Op 11 maart 2010, ter gelegenheid van de 6de verjaardag van de bloedige aanslagen op de treinstations te Madrid, heeft de voorzitter van de Kamer in plenaire zitting verklaard dat iedere 27 juni zal herdacht worden als Día de las Víctimas del Terrorismo (Dag van de slachtoffers van het terrorisme). De bomaanslagen in Madrid van 11 maart 2004 bestonden uit een aantal bomexplosies die plaats vonden aan boord van vier forensentreinen (cercanías) van de RENFE in Madrid, in de ochtend van 11 maart 2004. Er werden 191 mensen gedood en 1400 verwond, waarvan velen ernstig.

Die datum (27 juni) werd vooropgesteld omdat op 27 juni 1960 het eerste slachtoffer (?) van ETA zou gevallen zijn: de 22 maanden jonge María Begoña Urroz Ibarrola.

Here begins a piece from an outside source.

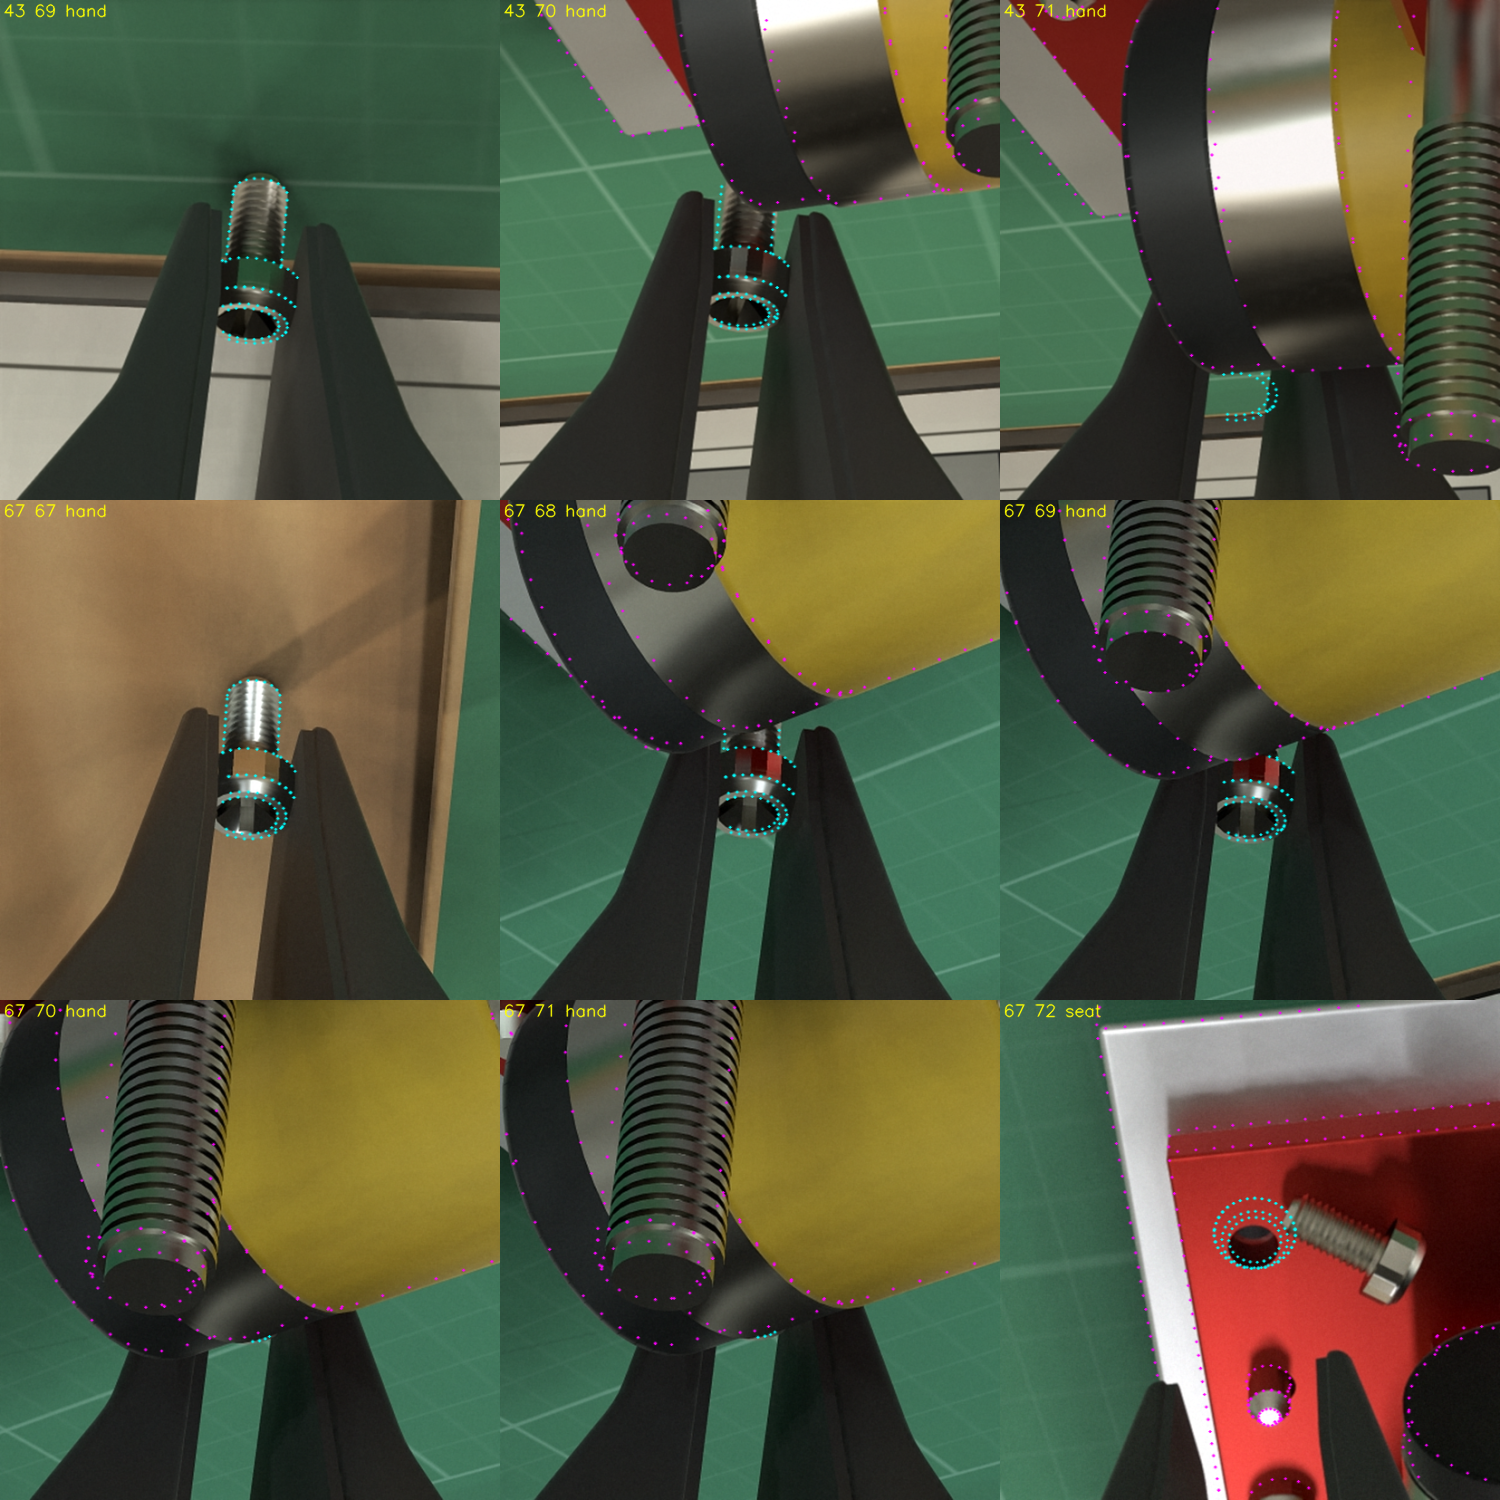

Op 27 juni 2010 werd dus de eerste dag van het slachtoffer herdacht. In zijn toespraak haalde de voorzitter van de Kamer, José Bono Martínez, scherp uit naar ETA. Dan was het beurt aan koning Juan Carlos. Ter herinnering: deze koning werd door de dictator Franco aangesteld als koning. Juan Carlos verloochende zijn vader, de echte troonopvolger, en legde de eed van trouw af aan de “Movimiento Nacional” (het totalitaire mechanisme, gebaseerd op het fascisme, als zijnde de enige weg om te participeren in het Spaanse openbare leven), het katholicisme, het anticommunisme en het antiliberalisme).

De koning had het over de eenheid van het land en over verenigde krachten tegen het terrorisme. Dit is de eis van de Spaanse gemeenschap en van de slachtoffers van het terrorisme. De gesel van het terrorisme moet met alle middelen gestopt worden. Mooie woorden, maar hij had het alleen over het terrorisme van ETA. Als insider zou hij toch moeten weten wat er tijdens de Francodictatuur gebeurd is, en wat er na de overgang naar de genoemde democratie (?) gebeurd is door de doodseskaders van BVE, GAL en konsoorten. Om nog maar te zwijgen over de brutale folteringen in gevangenissen, soms met de dood tot gevolg. Maar over die brutaliteiten en moorden rept Juan Carlos met geen woord. Dat zijn geen slachtoffers.